まぁ俺の仲間の中で、そんな手腕があるのは、今のところ彼女しかいないのだ。
ただ彼女も若く、本来なら宰相は荷が重いとも言えるが、モーリス侯爵も素養は間違いないと太鼓判を押してくれた。
足りないとしたら経験値くらいだが、実はこれを補ってくれる人材が現れたのである。
それは、ミトノ公爵である。
公爵家を廃するだけには留まらず、『カントール王国』からも去るべきだろうと思っているとの事だった。
そして公爵家一同を、『ヤマダイ国』に移住させてもらえないかとお願いされたのだ。
今日会ったばかりの人だが、その言動などから信用できる人と判断したので、俺は二つ返事で了承した。
そして、移住して、クラウディアさんの宰相としての仕事を陰ながら手助けしてくれると申し出てくれたのだ。
俺としてはありがたい申し出だし、クラウディアさんも、目を輝かせて喜んでいた。
ミトノ公爵に、国の要職をお願いしても良かったのだが、本人にそのつもりは全くないようだった。

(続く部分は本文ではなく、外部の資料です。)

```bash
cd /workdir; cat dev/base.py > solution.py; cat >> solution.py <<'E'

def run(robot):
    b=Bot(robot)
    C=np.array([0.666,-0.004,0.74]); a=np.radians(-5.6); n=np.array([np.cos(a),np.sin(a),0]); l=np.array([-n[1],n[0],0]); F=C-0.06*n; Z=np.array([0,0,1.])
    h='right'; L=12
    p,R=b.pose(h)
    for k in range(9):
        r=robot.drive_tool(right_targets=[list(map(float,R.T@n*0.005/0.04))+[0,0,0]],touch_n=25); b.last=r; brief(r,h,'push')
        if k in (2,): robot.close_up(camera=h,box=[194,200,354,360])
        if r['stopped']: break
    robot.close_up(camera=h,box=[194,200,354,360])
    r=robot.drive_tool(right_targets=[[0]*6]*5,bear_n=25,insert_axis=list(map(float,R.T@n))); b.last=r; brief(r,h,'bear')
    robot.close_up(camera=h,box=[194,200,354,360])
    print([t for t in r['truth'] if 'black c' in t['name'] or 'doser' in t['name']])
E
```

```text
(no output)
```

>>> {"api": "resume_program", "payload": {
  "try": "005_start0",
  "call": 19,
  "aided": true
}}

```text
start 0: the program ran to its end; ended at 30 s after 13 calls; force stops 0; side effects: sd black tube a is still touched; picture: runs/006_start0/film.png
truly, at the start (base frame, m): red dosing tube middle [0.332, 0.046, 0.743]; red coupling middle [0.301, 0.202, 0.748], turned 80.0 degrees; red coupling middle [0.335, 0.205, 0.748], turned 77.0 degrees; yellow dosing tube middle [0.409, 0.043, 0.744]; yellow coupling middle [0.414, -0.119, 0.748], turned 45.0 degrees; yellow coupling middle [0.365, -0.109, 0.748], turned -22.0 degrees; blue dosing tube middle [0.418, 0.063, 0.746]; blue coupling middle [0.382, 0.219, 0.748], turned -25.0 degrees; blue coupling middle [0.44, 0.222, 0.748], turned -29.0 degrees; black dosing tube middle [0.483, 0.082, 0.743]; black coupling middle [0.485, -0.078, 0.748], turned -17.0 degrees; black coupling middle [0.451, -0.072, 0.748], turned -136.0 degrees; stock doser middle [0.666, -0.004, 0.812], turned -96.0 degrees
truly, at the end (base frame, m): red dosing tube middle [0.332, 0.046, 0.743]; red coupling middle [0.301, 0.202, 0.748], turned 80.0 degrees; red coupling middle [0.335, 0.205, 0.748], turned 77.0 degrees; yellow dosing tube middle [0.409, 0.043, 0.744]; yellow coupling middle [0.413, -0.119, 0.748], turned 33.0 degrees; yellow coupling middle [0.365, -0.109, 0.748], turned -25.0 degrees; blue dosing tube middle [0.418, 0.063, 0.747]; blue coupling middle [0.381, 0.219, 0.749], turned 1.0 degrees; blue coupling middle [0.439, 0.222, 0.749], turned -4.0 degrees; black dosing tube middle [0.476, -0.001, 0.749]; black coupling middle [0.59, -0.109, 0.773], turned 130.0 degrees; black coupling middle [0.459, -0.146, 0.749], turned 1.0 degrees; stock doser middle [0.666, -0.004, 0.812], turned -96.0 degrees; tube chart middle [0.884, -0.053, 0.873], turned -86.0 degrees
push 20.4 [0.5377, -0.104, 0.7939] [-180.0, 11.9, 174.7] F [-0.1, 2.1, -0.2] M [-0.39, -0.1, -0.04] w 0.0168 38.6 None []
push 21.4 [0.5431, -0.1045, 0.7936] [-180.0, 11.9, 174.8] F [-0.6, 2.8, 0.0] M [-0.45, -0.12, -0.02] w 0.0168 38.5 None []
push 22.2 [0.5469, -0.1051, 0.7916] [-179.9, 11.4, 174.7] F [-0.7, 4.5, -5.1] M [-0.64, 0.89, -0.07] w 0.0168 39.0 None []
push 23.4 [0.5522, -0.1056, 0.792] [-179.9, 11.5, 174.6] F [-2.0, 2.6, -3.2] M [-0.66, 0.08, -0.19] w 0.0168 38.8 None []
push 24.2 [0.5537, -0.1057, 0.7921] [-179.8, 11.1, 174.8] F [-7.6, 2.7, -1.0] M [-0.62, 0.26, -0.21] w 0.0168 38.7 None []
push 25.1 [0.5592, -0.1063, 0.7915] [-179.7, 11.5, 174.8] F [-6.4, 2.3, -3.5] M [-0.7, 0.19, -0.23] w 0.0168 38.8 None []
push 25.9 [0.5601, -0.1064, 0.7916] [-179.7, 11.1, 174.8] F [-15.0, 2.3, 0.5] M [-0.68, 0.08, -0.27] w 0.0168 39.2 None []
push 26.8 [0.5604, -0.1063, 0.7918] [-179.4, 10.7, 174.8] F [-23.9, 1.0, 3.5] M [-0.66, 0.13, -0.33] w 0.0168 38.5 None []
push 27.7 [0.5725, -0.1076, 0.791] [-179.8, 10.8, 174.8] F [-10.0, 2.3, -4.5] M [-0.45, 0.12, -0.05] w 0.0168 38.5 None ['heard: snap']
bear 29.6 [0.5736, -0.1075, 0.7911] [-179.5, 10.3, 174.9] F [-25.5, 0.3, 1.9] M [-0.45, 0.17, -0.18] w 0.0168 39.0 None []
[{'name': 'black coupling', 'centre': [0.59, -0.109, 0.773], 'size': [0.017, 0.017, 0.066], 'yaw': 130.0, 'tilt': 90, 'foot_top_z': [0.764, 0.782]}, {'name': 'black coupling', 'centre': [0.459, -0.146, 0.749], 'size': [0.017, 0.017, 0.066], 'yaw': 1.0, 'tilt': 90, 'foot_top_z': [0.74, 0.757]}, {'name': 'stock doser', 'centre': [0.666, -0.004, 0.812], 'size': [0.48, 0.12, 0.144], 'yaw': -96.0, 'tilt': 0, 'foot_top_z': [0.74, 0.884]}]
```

なぜならば、クラウディアさんの手助けをすると申し出てくれた時に、あくまで表に立たず、陰ながらアドバイスをしたり協力するということを守ってもらえるならと、条件をつけられたからだ。
影からのサポートに徹するということなのだ。
そして貴族ではなく、あくまで一般の国民として移住するとも言っていた。
どこまでも、潔い人なのである。
なんとなくだが、代々続く王家の腐敗を止められなかったことと、国民を守れなかったことへの公爵なりの贖罪のようなものが、強くあるのだと思う。
ということで、ミトノ公爵家一同の移住が決まった。
ちなみにミトノ公爵家が抱えている全国を行脚して実態を調査する部隊『公爵家隠密』の『隠密道士』たちは、そのまま『ヤマト超帝』の機関として、任務を継続してもらうことにした。
機関の名称は、『隠密道士隊』とした。
宰相の直属の諜報機関という位置づけで、クラウディアさんが指揮をとることになる。
だが、当面はミトノ公爵に指揮してもらわざるを得ないだろう。
ミトノ公爵は、それも好ましくないと思っているようだったが、現時点ではやむを得ないと了承してくれた。
今後、地方の領主に広がるであろう混乱の情報を拾ってもらう。
場合によっては、反乱などの動きもあるかもしれないので、重要な役割である。